Most mornings I power up the television, plug in the coffee maker and turn on my computer. After I've had my fill of forecasts, caffeine and e-mail, I head for the car. In the garage, I turn on fluorescent overhead lights. I push a button to unlock the car, another to open the garage door and still more as I tune the FM radio.
If I paid homage to the person who made it possible, Nikola Tesla's name would certainly be on my lips during the day's earliest hours. Tesla, a Croatian-born Serbian who became an American immigrant in 1884, invented many of the conveniences we still use today.
Advertisement
Tesla's creations, whether FM radio, spark plugs, early computers, fluorescent lights, electrical generators, A/C electricity, remote controls or the Tesla Coil used in TV and radio transmissions, were precursors to many of today's necessities and niceties.

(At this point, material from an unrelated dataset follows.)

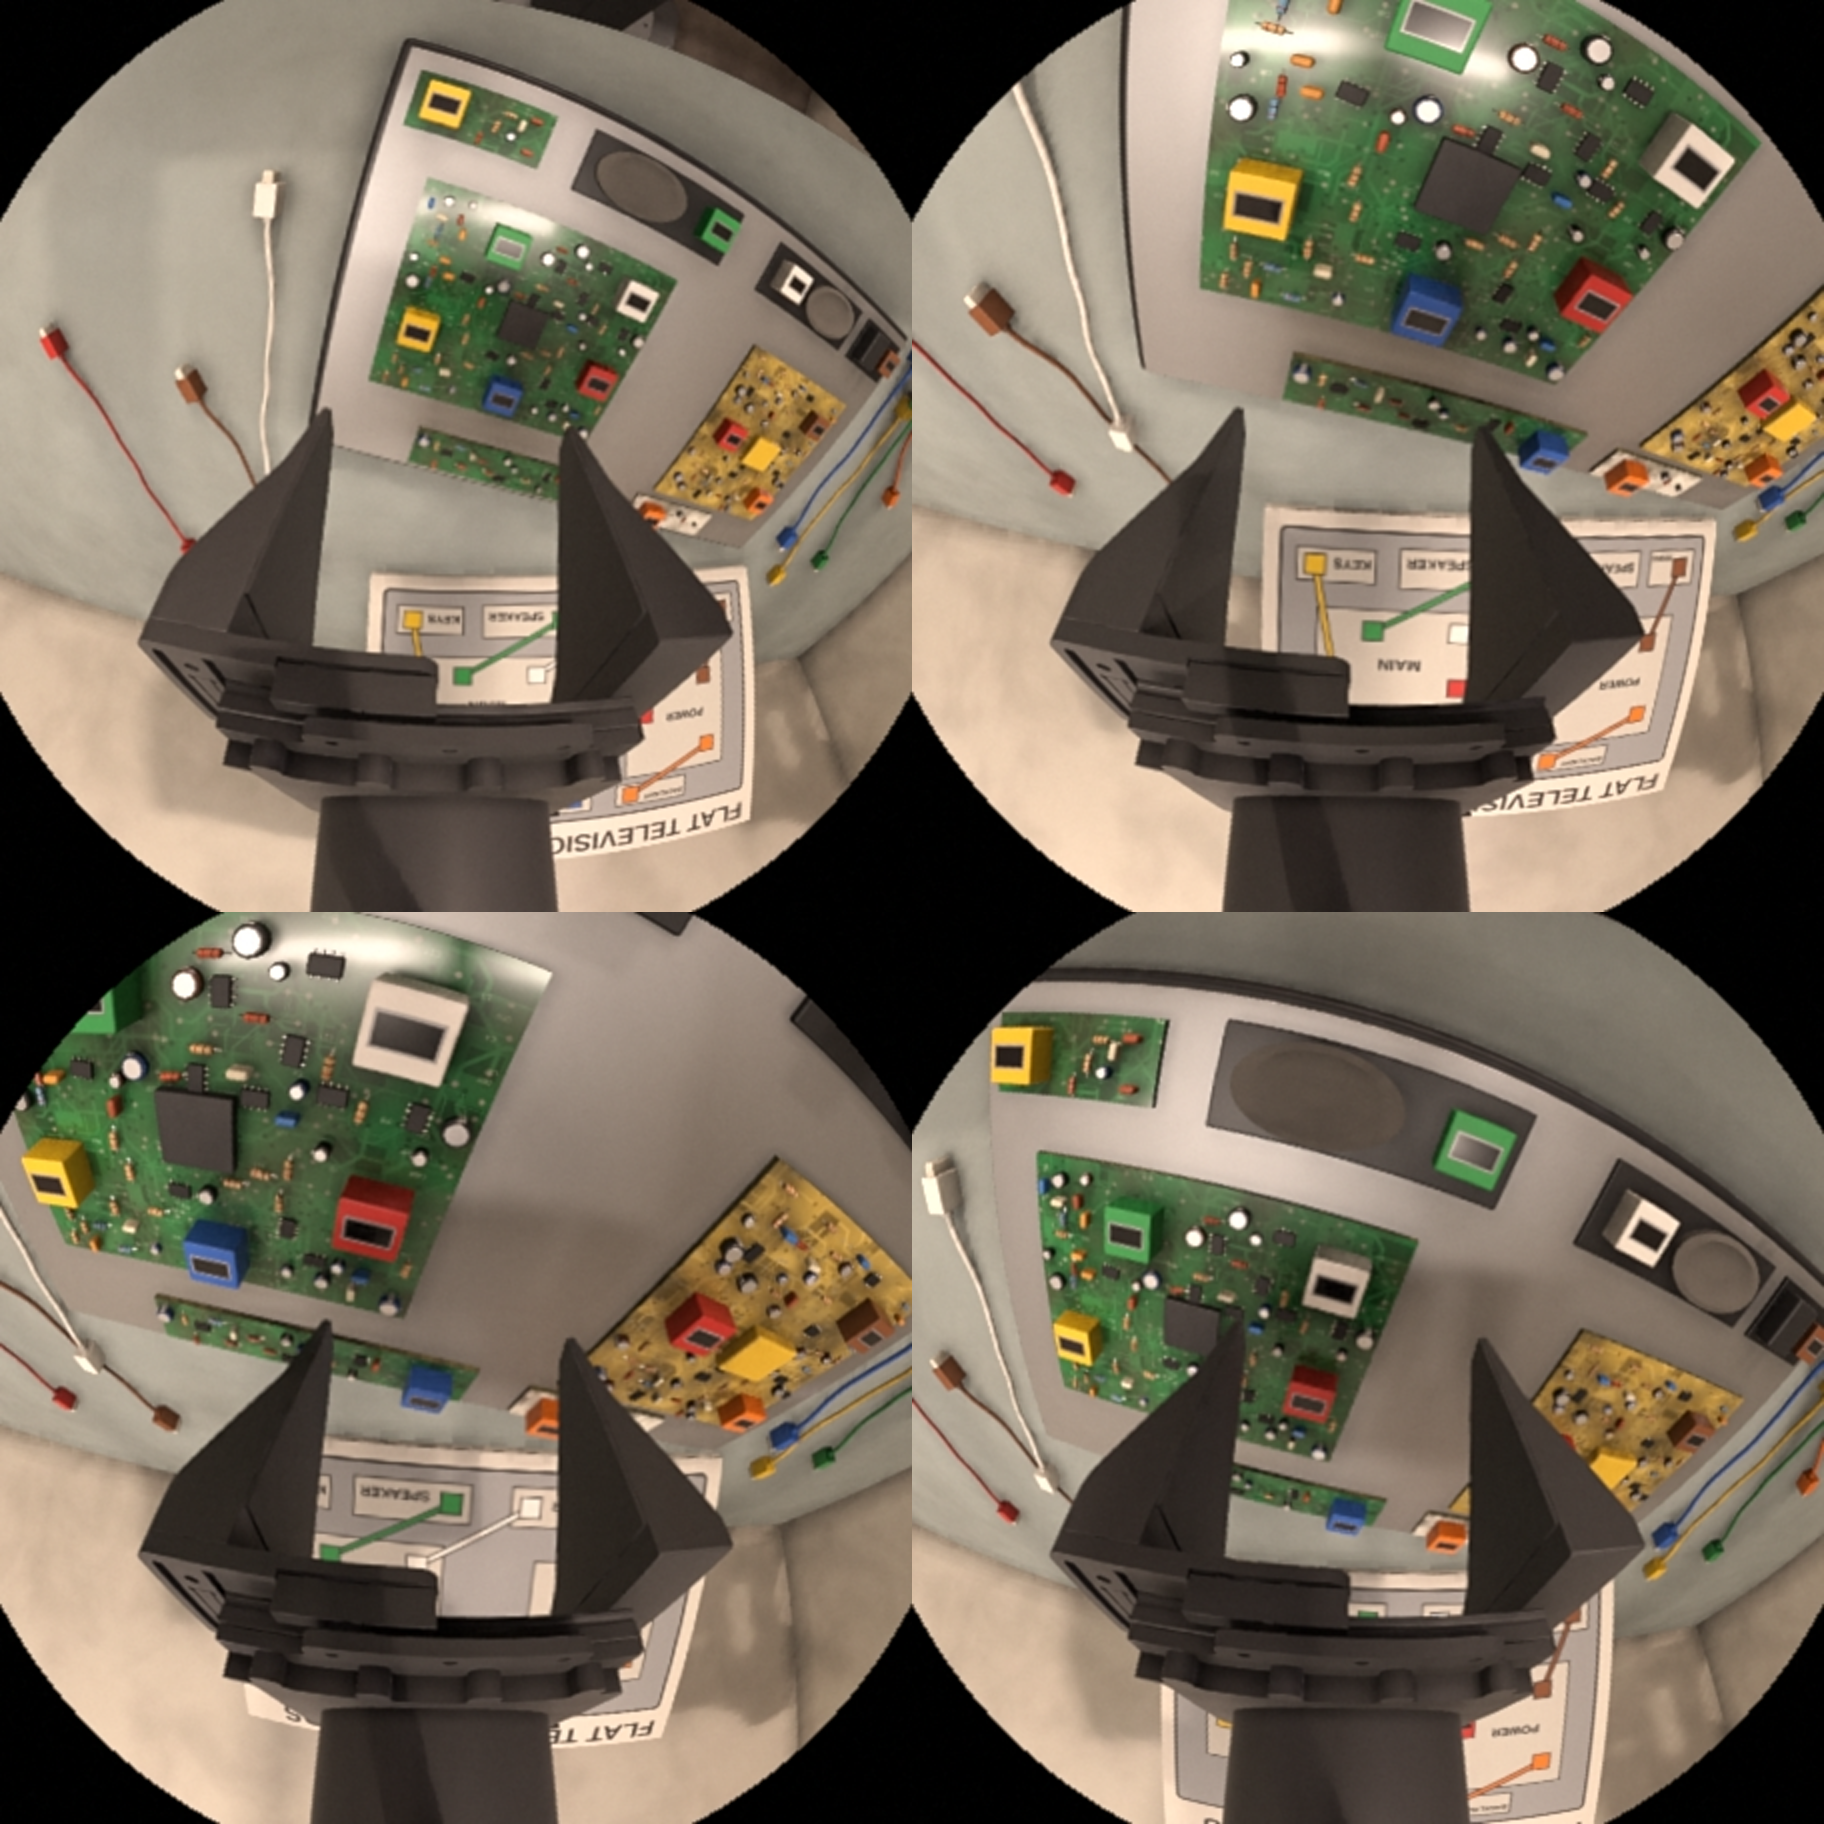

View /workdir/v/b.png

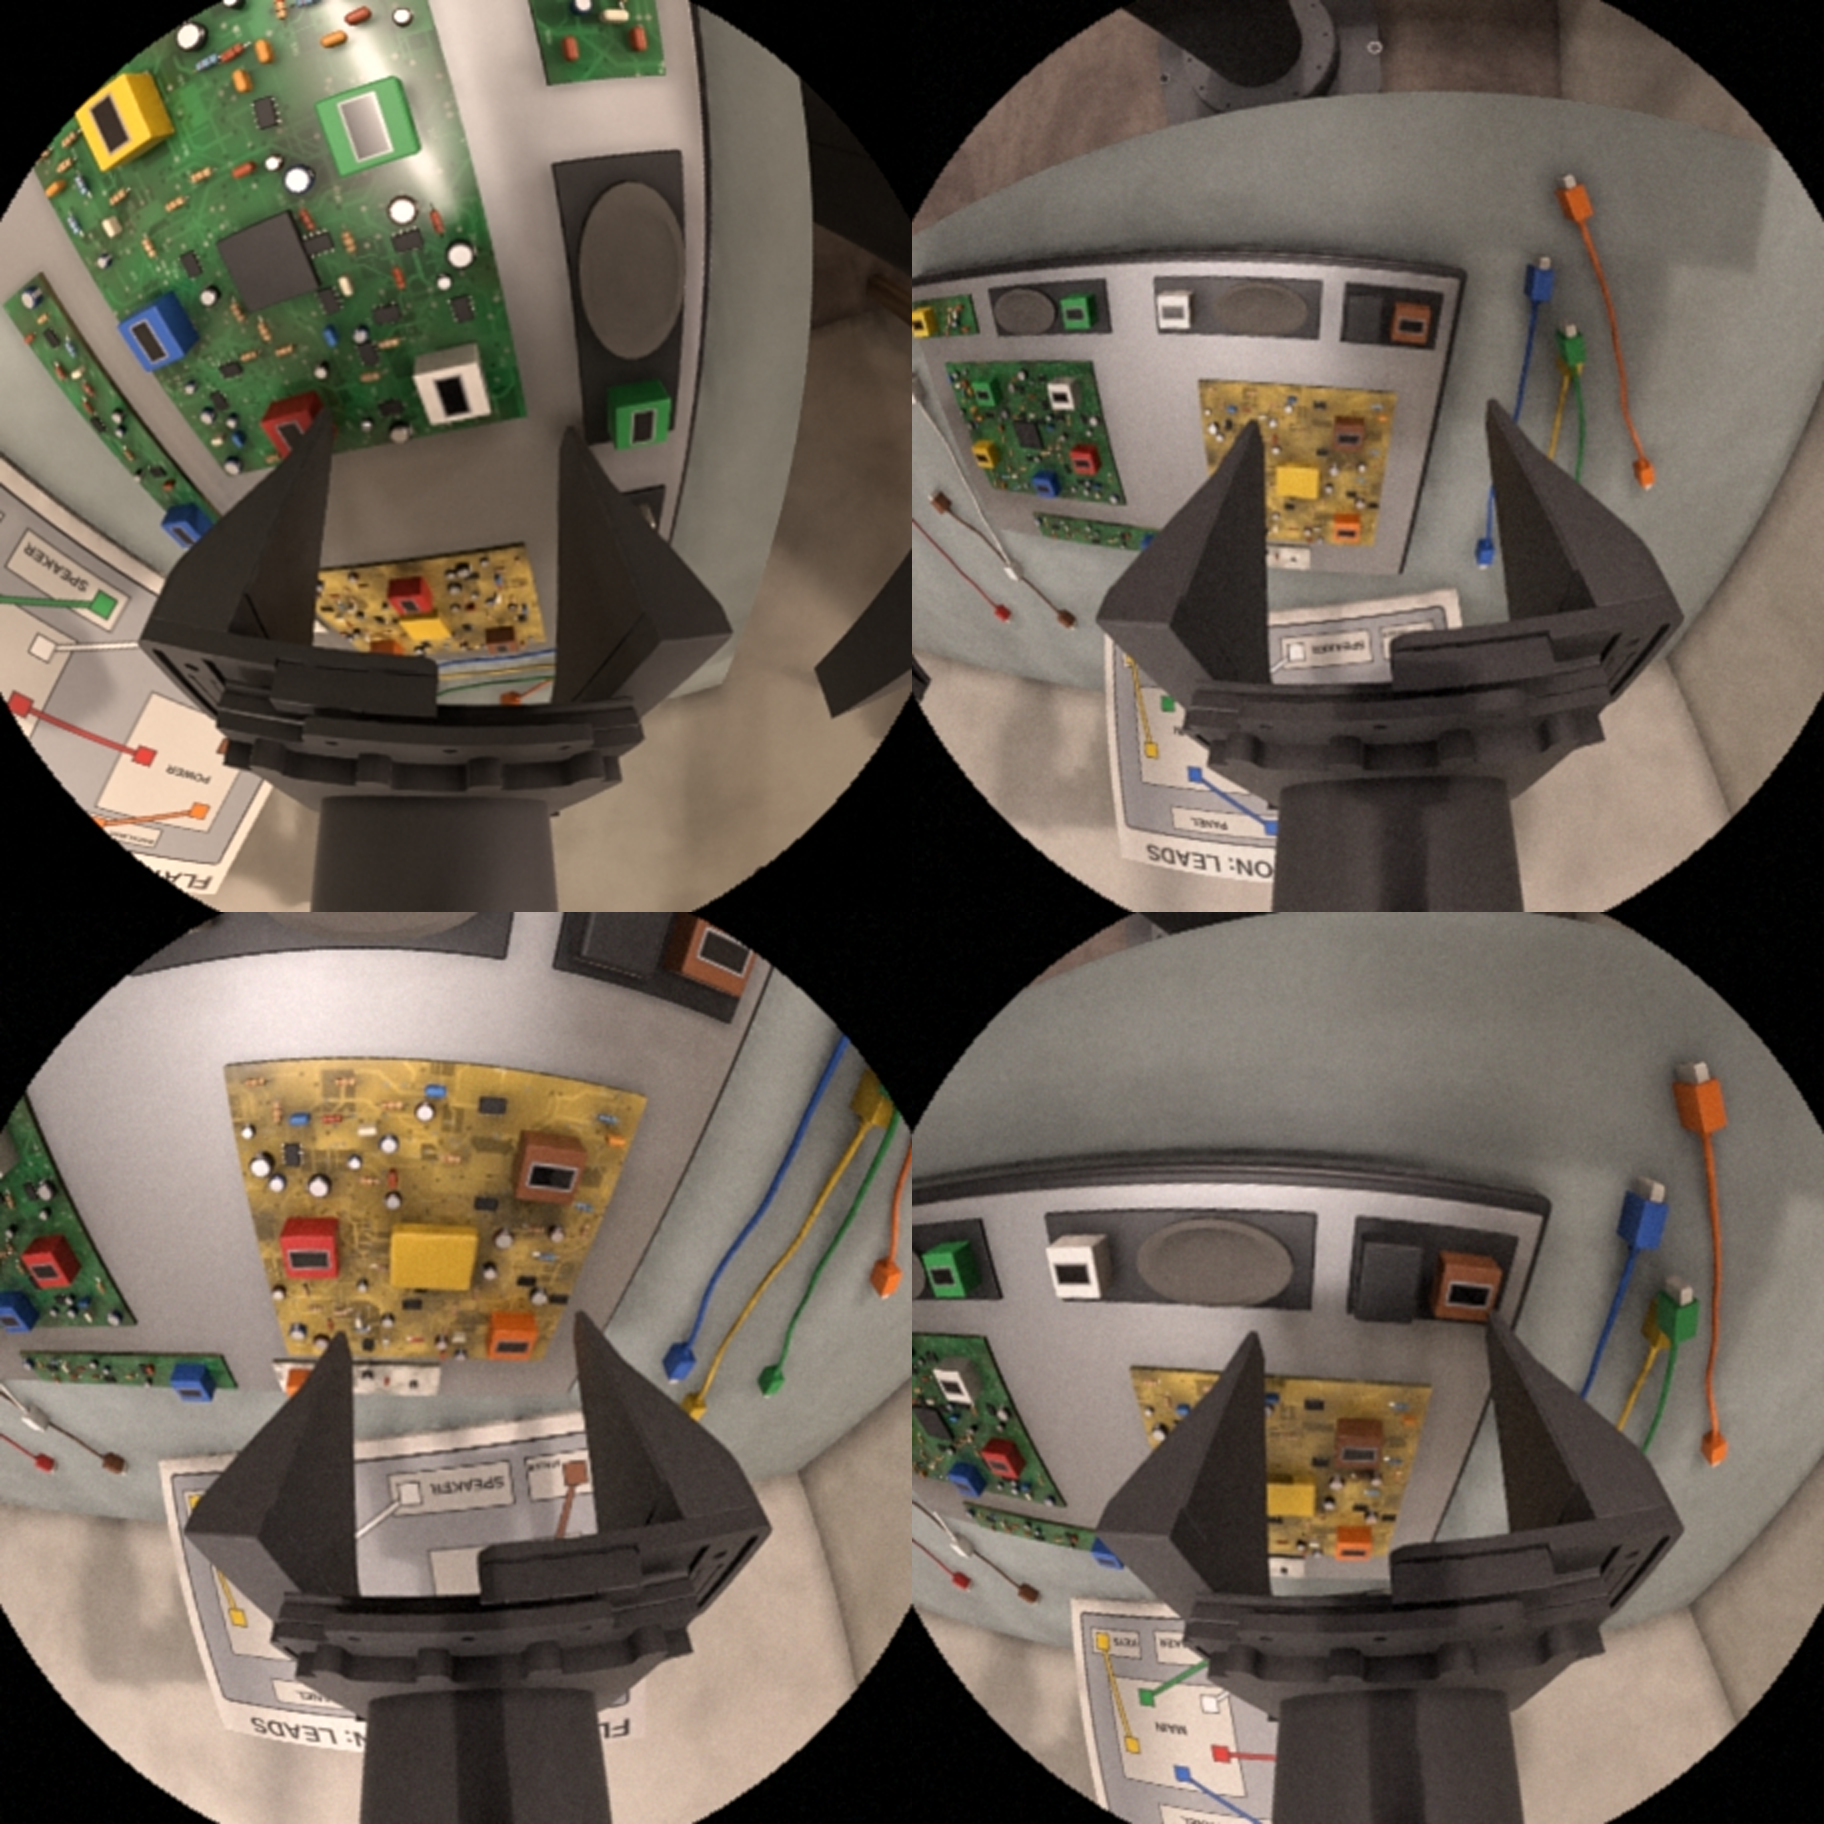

As much as Tesla was a genius, he was mentally ill. He didn't like to touch anything dirty or round, and he hated human hair. The actions of his daily life required divisibility by three: He used 18 napkins at each meal, only slept in hotels rooms assigned a number divisible by three and walked three times around a building before entering it [source: Bayne, Tesla Memorial Society]. If Tesla were alive today, he would probably be diagnosed with obsessive-compulsive disorder.
Turns out, the very spark that triggered Tesla's virtuosity may have been borne in mental illness. The same could be said of Italian Renaissance artist Michelangelo or American mathematician John Nash. Michelangelo would probably have been labeled autistic were he alive today; Nash's descent into schizophrenia was chronicled in the film, "A Beautiful Mind" [sources: Davis, PBS].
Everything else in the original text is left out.